Because of the way different page builders put the code together, the issues are essentially hidden within a ton of nested divs and obscured in various ways, so the tools have trouble differentiating what to test against.

An automated tool that comes back as “no issues found” just means the tool found no issues. Results from these tools should always be verified.

“No issues found” doesn’t mean their site is more accessible than yours. It doesn’t mean they don’t have to fix their issues.

It does mean they’re going to have a harder time finding and fixing issues. If the easy-to-find stuff is hard to find, the whole site is going to be harder to fix.

What about the lawsuits?

I’m not a lawyer, but at first glance, it does seem like these sites wouldn’t get caught up in those automated mass notices that get sent to try to get people to settle.

It would essentially be the same thing as if someone used a site that was just images with terrible alt text. It wouldn’t get picked up on the automated scanners, but anyone coming to the site is going to have a real problem using the site.

The good news is that it seems like things are moving in the direction of what the laws and regulations are intended to be. To provide the same access to things for everyone, regardless of how they get there.
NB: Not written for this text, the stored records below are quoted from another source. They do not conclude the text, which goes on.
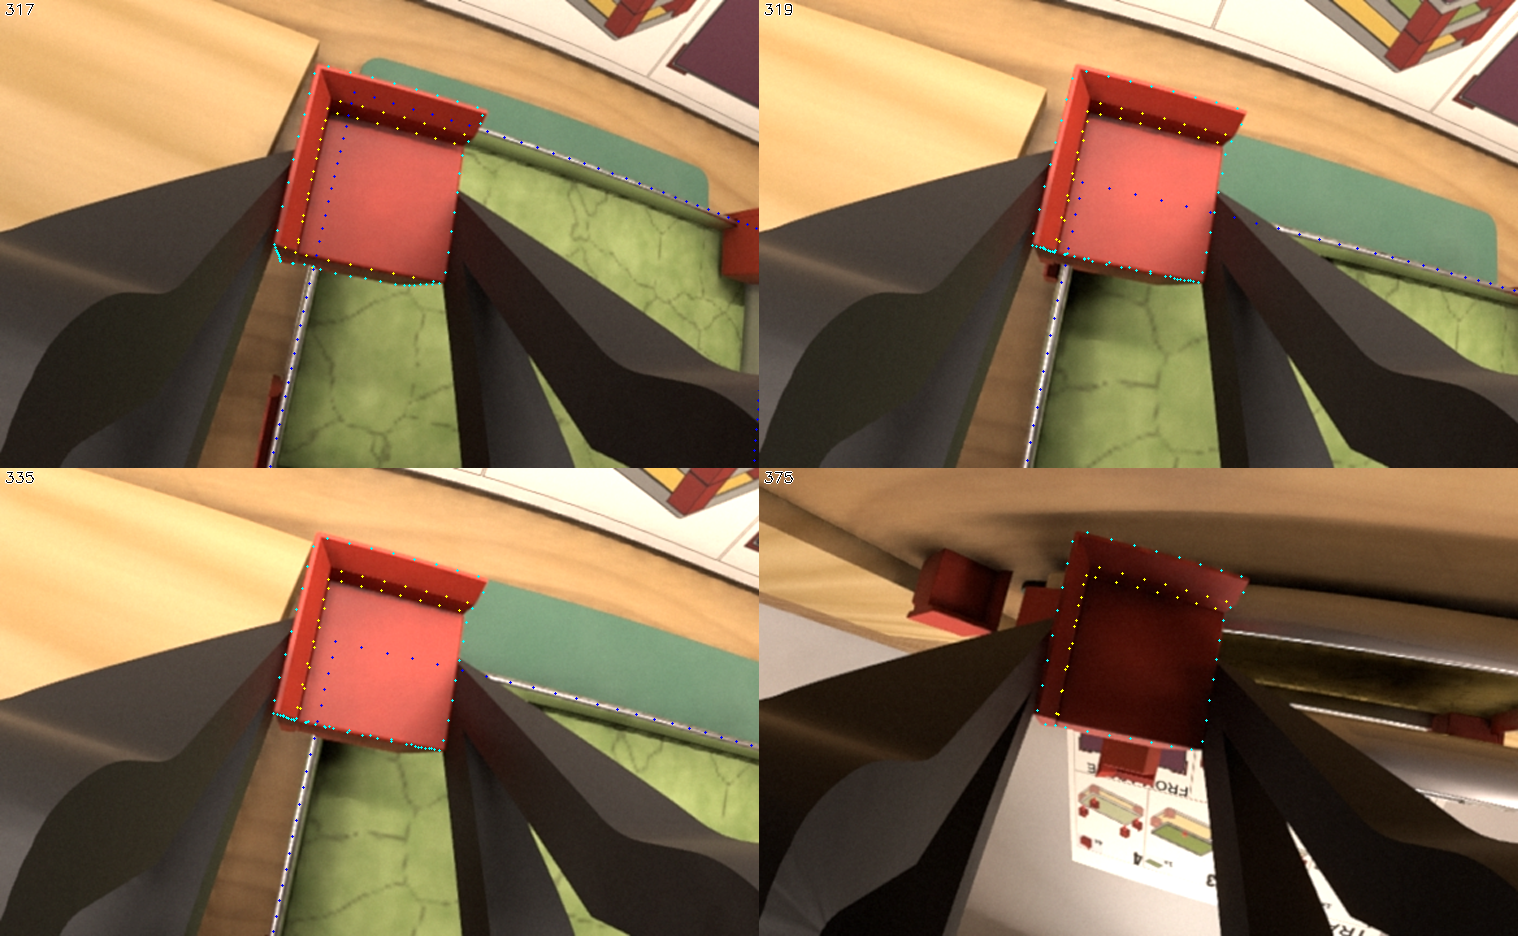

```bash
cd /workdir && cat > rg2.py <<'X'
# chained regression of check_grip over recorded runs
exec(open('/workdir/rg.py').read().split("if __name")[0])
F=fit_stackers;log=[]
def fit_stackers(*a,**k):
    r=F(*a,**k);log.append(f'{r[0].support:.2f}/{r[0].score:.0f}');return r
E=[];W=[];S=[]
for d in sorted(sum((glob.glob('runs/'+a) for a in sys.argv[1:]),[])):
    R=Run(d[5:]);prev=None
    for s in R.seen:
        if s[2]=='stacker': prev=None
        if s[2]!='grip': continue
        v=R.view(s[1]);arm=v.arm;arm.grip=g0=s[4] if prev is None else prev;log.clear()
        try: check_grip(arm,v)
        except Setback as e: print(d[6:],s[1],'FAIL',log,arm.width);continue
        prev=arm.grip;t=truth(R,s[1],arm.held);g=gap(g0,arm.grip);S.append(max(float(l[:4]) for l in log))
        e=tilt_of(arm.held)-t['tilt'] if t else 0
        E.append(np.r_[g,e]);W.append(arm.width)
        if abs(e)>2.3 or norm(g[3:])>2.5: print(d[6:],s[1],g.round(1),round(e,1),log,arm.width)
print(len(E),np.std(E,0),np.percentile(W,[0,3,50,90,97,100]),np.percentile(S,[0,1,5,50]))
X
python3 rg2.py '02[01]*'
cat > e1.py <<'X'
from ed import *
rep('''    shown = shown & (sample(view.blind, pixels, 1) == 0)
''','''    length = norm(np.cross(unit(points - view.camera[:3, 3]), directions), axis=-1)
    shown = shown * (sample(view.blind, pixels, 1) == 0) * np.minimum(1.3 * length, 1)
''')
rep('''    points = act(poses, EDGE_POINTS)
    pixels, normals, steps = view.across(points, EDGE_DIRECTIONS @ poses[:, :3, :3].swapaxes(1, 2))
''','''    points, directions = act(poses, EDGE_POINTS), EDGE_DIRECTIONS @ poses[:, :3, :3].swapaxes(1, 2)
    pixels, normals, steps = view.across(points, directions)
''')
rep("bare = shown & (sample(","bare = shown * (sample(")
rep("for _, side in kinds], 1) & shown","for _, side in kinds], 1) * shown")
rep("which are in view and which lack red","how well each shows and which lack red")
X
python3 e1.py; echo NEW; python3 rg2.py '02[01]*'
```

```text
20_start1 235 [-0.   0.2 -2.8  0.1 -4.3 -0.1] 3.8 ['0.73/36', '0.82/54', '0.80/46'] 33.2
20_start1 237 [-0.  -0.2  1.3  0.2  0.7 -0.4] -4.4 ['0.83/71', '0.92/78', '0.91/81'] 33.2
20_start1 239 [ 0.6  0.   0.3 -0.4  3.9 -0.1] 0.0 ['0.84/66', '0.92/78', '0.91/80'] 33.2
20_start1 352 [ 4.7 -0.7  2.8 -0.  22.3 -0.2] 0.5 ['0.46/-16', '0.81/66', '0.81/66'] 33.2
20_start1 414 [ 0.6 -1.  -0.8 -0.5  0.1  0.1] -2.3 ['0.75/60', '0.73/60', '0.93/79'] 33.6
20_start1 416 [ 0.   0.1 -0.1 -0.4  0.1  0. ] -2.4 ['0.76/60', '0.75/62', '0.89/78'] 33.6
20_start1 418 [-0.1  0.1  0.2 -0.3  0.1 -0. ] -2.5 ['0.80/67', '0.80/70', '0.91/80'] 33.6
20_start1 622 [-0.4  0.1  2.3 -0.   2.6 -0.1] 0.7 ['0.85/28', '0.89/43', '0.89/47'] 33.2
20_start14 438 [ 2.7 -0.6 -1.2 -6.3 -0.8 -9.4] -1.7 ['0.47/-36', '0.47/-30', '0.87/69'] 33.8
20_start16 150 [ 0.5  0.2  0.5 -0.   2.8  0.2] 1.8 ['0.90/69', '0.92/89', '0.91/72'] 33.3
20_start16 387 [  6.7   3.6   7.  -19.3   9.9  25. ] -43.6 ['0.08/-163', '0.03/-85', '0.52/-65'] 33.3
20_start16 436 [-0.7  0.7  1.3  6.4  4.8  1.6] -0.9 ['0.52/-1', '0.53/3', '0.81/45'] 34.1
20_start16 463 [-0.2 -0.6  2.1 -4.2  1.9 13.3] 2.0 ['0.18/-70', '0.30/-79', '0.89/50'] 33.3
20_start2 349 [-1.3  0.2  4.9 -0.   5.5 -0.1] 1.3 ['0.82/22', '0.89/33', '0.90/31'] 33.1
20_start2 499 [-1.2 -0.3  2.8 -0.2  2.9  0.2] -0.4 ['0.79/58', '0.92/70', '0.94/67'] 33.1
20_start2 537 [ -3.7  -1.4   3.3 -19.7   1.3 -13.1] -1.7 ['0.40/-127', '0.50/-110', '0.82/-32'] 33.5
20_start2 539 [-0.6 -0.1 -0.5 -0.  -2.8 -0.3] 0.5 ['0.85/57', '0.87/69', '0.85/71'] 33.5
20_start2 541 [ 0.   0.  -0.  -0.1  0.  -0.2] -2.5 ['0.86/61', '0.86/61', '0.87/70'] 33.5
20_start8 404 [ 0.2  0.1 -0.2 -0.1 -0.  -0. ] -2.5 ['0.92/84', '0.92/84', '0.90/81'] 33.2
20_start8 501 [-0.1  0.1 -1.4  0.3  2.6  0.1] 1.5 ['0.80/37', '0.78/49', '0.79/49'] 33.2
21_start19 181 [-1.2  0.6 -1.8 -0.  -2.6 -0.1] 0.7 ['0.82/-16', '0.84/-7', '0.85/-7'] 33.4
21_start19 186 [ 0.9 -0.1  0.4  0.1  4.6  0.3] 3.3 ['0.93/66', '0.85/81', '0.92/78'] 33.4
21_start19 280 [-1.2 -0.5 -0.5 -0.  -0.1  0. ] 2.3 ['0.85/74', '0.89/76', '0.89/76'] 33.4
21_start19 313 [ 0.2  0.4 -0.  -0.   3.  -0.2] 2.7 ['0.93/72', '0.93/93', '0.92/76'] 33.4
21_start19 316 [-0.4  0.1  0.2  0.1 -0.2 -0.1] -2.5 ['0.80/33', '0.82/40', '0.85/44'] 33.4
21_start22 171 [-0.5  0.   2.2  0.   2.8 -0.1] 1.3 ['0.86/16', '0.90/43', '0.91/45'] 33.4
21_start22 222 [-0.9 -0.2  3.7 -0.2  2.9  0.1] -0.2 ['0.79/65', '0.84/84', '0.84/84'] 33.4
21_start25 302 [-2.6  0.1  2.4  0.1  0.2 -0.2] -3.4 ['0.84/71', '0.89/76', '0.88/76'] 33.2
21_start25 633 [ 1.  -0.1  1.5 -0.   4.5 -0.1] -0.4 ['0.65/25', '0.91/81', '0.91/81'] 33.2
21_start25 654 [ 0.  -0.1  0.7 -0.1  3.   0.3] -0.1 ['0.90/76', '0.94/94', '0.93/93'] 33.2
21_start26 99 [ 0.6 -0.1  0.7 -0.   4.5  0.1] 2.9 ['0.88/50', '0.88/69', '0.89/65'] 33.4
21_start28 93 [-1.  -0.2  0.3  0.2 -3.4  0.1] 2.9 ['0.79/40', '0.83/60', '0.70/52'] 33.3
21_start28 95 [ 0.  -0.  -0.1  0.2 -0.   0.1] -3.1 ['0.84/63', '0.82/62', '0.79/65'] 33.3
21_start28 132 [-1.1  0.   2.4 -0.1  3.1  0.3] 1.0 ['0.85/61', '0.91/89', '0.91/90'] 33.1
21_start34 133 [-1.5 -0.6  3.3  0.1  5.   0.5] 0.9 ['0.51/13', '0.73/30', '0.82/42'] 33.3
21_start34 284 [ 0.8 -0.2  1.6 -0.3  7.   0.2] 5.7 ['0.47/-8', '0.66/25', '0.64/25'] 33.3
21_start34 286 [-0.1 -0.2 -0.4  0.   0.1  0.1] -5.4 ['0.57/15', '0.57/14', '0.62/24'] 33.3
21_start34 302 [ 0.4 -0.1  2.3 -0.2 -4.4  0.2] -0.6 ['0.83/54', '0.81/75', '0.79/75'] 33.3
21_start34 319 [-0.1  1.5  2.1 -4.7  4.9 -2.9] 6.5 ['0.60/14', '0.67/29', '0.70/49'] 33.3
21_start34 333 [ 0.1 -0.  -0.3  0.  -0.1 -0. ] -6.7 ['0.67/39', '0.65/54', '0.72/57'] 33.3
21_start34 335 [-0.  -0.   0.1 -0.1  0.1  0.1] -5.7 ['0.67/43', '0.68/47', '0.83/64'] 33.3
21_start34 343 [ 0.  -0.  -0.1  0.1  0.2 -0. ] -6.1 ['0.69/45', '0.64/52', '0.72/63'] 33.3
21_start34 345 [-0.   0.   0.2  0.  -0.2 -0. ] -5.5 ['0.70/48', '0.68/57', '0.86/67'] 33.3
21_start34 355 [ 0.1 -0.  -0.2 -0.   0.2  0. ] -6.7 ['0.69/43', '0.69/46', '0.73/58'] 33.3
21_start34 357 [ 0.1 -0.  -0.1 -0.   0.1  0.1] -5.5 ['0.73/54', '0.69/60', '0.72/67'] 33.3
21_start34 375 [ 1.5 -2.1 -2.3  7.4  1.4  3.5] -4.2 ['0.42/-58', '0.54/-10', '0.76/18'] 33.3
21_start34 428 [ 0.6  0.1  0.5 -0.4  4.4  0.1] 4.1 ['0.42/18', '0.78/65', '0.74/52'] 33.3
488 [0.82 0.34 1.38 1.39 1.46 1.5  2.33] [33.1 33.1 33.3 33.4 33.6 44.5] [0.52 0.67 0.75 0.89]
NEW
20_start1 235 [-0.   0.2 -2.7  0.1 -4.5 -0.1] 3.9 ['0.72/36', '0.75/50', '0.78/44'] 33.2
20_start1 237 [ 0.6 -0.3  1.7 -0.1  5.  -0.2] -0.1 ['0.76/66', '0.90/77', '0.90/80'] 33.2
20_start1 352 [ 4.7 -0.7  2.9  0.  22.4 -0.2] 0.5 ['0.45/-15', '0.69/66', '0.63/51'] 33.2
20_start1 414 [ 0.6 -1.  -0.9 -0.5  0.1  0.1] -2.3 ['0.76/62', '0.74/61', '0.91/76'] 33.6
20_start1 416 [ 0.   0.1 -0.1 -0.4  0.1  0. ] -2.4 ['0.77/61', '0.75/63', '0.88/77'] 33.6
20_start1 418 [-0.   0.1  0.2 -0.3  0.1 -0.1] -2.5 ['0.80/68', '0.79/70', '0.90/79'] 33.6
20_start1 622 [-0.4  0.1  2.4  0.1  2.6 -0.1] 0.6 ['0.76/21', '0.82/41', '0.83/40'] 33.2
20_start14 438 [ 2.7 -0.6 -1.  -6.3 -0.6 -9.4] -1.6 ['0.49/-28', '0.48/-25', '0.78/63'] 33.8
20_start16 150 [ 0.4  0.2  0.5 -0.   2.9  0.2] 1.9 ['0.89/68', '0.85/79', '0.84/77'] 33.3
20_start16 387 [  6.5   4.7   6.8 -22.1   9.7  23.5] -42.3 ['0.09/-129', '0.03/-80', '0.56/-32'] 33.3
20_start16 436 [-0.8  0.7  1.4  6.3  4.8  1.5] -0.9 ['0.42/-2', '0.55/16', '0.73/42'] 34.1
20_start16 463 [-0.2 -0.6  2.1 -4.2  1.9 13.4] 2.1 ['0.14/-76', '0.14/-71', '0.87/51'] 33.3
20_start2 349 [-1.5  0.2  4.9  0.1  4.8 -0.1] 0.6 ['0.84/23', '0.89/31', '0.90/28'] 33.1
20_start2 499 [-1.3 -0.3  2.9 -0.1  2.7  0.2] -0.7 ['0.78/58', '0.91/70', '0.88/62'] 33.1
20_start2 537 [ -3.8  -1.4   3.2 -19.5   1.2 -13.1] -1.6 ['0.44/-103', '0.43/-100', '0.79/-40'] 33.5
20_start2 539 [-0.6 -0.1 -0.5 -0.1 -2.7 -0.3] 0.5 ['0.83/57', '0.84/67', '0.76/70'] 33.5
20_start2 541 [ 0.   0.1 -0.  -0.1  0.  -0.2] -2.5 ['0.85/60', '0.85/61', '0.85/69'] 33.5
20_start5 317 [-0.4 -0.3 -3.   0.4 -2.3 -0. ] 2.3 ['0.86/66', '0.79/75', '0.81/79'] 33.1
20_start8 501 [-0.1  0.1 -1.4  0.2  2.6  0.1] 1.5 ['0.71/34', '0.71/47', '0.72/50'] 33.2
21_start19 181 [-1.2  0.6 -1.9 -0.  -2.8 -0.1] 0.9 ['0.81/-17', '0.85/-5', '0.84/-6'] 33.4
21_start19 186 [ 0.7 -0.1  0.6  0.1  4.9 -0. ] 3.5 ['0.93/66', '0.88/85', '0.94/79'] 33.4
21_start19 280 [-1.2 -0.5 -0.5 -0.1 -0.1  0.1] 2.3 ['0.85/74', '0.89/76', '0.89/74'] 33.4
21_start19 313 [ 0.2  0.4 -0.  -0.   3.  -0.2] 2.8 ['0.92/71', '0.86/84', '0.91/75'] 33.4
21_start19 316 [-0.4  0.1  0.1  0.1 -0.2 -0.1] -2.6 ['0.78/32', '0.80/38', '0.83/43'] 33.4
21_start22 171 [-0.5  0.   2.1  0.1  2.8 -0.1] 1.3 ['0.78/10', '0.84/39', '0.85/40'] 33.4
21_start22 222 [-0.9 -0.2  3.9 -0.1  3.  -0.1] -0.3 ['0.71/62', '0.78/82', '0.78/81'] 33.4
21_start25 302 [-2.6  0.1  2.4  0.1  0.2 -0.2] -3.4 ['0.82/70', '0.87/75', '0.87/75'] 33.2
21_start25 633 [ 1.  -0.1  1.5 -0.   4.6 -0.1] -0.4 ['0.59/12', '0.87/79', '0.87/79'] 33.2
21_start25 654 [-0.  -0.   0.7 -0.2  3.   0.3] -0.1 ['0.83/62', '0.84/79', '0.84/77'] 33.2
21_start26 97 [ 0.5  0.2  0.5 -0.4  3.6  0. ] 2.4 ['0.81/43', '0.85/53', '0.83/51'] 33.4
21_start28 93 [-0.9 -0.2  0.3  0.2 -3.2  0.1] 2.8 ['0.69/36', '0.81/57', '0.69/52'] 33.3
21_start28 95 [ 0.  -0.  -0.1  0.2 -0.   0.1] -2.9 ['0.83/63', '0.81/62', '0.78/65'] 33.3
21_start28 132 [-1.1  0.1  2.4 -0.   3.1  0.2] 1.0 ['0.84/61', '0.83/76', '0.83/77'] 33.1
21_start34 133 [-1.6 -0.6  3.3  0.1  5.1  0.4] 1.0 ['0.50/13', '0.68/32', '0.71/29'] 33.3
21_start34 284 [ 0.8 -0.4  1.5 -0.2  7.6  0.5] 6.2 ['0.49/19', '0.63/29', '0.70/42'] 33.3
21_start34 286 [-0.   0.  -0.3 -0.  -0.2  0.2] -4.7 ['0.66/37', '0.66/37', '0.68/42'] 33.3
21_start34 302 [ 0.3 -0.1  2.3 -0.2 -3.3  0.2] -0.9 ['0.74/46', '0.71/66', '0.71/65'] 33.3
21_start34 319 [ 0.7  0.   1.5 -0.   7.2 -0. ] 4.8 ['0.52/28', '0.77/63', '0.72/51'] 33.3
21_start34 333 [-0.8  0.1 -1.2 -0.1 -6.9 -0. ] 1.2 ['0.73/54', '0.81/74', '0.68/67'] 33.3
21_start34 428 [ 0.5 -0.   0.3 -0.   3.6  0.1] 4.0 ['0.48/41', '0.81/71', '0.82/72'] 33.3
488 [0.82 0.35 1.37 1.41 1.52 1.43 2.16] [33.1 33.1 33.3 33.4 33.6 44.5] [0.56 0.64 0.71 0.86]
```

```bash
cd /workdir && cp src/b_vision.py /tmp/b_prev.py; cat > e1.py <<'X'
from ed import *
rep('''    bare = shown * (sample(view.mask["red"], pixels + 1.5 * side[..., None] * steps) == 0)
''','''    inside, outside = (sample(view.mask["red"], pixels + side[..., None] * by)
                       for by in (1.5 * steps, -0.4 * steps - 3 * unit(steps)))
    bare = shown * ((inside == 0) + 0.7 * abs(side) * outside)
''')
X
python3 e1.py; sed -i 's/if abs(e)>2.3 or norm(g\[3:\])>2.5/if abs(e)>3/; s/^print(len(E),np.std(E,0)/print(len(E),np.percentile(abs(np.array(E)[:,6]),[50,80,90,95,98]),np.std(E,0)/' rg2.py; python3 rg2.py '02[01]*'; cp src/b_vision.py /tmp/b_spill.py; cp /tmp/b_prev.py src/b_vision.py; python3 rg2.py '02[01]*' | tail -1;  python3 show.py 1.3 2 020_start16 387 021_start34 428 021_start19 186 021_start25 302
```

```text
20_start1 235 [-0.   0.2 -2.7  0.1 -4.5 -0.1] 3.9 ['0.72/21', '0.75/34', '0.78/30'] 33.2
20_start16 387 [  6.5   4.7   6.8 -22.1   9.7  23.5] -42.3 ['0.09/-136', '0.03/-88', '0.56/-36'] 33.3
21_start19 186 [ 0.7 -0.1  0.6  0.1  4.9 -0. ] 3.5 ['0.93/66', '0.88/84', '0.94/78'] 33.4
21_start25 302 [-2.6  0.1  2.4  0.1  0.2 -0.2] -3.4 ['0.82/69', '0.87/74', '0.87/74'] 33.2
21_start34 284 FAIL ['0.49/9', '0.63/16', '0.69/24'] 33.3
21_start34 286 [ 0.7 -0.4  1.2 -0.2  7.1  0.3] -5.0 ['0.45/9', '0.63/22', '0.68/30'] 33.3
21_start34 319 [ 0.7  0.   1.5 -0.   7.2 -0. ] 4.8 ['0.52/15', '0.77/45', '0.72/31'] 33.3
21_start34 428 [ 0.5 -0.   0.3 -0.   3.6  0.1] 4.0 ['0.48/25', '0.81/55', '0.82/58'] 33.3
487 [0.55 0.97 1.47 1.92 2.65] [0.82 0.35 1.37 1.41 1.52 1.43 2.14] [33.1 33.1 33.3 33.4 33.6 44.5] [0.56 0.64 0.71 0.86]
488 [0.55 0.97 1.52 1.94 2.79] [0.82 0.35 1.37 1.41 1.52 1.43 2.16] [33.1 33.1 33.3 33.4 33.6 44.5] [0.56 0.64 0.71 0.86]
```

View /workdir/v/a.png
People who visit sites and have legitimate issues should be able to contact the site owner who has a certain amount of time to respond.

The goal would be to prevent people from having to reach out to you in the first place. Because as sites become more accessible, people are going to leave an inaccessible site for one that lets them do what they need to do.

And if it’s a site that has no alternative, it is imperative that the site works for everyone.

Now what?

It’s tempting to look at some other site and be annoyed that their site doesn’t have any issues in the WAVE scanner. But it’s actually a sign that they’re going to have a much harder time fixing their site — if they can even fix it without having to redo the whole thing.

So go ahead and scan those other sites, see what you can find, and learn what issues get flagged and which ones end up sliding through, possibly even why that happens. Use it to teach you how to dig deeper, bring back what you find, and improve your own site. And if you’re feeling generous with your time, let those people with inaccessible sites know to hopefully improve these sites for people who come to it after you.